Sim像面 St孔徑光闌 Q2第一透鏡l 1的像側的面的中心 X2第一透鏡L1的像側的面的有效直徑端的點 P2點X2的透鏡面的法線和光軸z的交點 RX2曲率半徑 11遮光機構 CQ2通過點Q2且以光軸上的點為中心的圓 CX2通過點X2且以光軸上的點為中心的圓 100汽車 1〇1、1〇2車外攝影機1〇3車内攝影機 R1第一透鏡L1的物側的面的中心的曲率半徑 R2第一透鏡L1的像側的面的中心的曲率半徑 R3第二透鏡L2的物側的面的中心的曲率半徑 39 M368071 R4第二透鏡L2的像側的面的中心的曲率半徑 R6第二透鏡L3的物側的面的中心的曲率半徑 R7第二透鏡L3的像側的面的中心的曲率半徑 R8光學部件PP的物側的面的中心的曲率半^ R9光學部件PP的像側的面的中心的曲率半^ D1第一透鏡的中心厚度 D2第透鏡L1和第二透鏡L2的光軸上的空氣間隔 D3第二透鏡L2的中心厚度 D4第二透鏡L2和孔徑光圈St的光軸上的空氣間隔 D5孔徑光圈St和第三透鏡L3的光軸上的空氣間隔 D6第三透鏡L3的中心厚度 D7第三透鏡L3和第四透鏡L4的光軸上的空氣間隔 D8光學部件ρρ的中心厚度 D9光學部件pp和攝影元件的光軸上的空氣間隔Sim image surface St aperture stop Q2 Center X2 of the image side surface of the first lens l 1 The point P2 of the effective diameter end of the image side surface of the first lens L1 and the intersection of the normal of the lens surface and the optical axis z of the optical axis z The radius of curvature 11 of the light-shielding mechanism CQ2 passes through the point Q2 and the circle CX2 centered on the point on the optical axis passes through the point X2 and is centered on the point on the optical axis.
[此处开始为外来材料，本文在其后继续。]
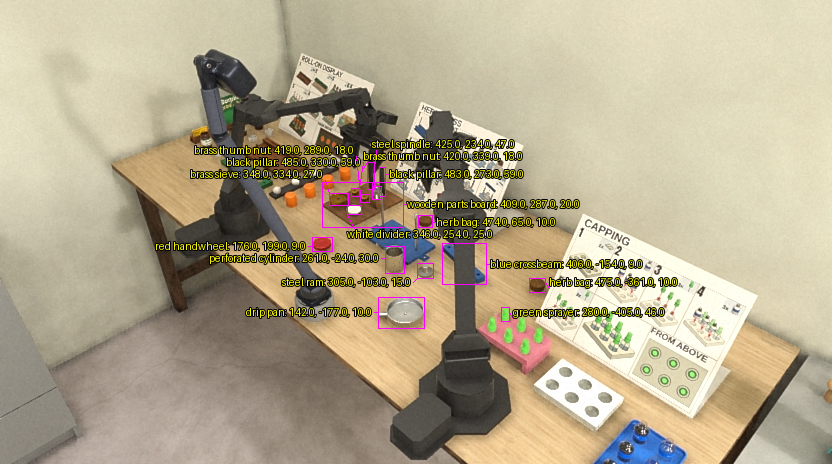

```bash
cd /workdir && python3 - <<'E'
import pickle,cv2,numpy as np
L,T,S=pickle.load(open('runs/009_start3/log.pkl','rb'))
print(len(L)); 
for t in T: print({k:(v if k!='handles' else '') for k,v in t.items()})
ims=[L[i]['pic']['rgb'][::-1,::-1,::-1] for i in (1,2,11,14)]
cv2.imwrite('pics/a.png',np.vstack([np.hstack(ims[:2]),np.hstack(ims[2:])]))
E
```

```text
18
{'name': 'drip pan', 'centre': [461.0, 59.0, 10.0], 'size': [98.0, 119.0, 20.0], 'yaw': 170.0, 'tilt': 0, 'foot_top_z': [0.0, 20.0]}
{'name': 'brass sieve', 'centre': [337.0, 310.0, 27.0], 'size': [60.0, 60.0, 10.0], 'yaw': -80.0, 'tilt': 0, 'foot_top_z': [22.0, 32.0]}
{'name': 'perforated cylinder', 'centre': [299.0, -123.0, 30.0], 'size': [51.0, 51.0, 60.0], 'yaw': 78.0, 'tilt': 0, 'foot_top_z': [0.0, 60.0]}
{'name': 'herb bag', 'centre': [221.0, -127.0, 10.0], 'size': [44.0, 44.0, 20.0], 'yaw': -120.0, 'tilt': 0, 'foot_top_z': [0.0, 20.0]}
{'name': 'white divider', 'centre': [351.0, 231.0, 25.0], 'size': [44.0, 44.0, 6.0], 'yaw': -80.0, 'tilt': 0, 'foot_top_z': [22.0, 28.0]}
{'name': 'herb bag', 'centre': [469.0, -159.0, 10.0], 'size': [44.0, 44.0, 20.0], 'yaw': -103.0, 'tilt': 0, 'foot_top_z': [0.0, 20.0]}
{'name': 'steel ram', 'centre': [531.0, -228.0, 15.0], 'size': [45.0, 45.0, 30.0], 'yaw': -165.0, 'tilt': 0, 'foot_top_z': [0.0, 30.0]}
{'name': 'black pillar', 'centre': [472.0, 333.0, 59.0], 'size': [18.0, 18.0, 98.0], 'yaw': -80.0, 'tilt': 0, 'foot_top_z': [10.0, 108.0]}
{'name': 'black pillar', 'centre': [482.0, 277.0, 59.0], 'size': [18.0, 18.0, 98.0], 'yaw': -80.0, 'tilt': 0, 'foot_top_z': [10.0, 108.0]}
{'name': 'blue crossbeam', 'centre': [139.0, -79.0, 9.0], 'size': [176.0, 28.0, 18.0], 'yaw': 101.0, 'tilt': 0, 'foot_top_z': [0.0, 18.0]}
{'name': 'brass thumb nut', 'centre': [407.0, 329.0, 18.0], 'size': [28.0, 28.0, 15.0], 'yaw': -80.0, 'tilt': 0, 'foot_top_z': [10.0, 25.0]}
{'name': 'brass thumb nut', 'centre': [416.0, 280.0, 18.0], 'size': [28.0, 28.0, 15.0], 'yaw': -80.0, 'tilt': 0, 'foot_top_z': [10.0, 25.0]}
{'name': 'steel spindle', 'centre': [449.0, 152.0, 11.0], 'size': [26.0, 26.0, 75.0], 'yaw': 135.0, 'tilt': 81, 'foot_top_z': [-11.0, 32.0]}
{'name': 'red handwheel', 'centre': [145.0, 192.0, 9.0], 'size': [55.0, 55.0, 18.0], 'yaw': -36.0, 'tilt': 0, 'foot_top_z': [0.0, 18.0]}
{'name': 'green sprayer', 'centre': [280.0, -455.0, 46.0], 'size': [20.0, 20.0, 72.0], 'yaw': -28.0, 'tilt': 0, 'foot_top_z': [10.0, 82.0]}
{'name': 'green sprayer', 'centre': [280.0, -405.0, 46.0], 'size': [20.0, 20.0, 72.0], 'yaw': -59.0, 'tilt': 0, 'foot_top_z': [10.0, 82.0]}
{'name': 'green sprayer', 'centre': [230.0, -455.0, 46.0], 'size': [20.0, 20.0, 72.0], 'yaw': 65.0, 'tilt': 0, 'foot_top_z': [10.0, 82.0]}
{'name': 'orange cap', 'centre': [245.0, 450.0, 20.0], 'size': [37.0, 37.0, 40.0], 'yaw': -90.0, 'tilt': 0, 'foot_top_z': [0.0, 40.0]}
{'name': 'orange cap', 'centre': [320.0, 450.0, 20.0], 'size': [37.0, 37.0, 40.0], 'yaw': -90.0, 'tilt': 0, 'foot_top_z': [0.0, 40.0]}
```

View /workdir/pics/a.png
The car 1〇1, 1〇2 the outside camera 1〇3 inside the car The radius of curvature R2 of the center of the surface on the object side of the first lens L1 of the camera R1, the radius of curvature R3 of the center of the surface of the image side of the first lens L1, and the radius of curvature of the center of the surface of the object side of the second lens L2 39 M368071 R4 The radius of curvature R6 of the center of the image side surface of the second lens L2, the radius of curvature R7 of the center of the object side surface of the second lens L3, and the curvature radius R8 of the center of the image side surface of the second lens L3. Curvature of the center of the face half ^R9 The curvature of the center of the face of the image side of the optical member PP half D1 The center thickness D1 of the first lens D2 The air gap D3 of the first lens L1 and the second lens L2 The second lens Center thickness of L2 D4 Air space on the optical axis of the second lens L2 and the aperture stop St D 5 Air gaps on the optical axis of the aperture stop St and the third lens L3 D6 The center thickness D7 of the third lens L3 The air gap on the optical axis of the third lens L3 and the fourth lens L4 D8 The optical thickness of the optical member ρρ D9 optical The air gap on the optical axis of the component pp and the photographic element

Claims (1)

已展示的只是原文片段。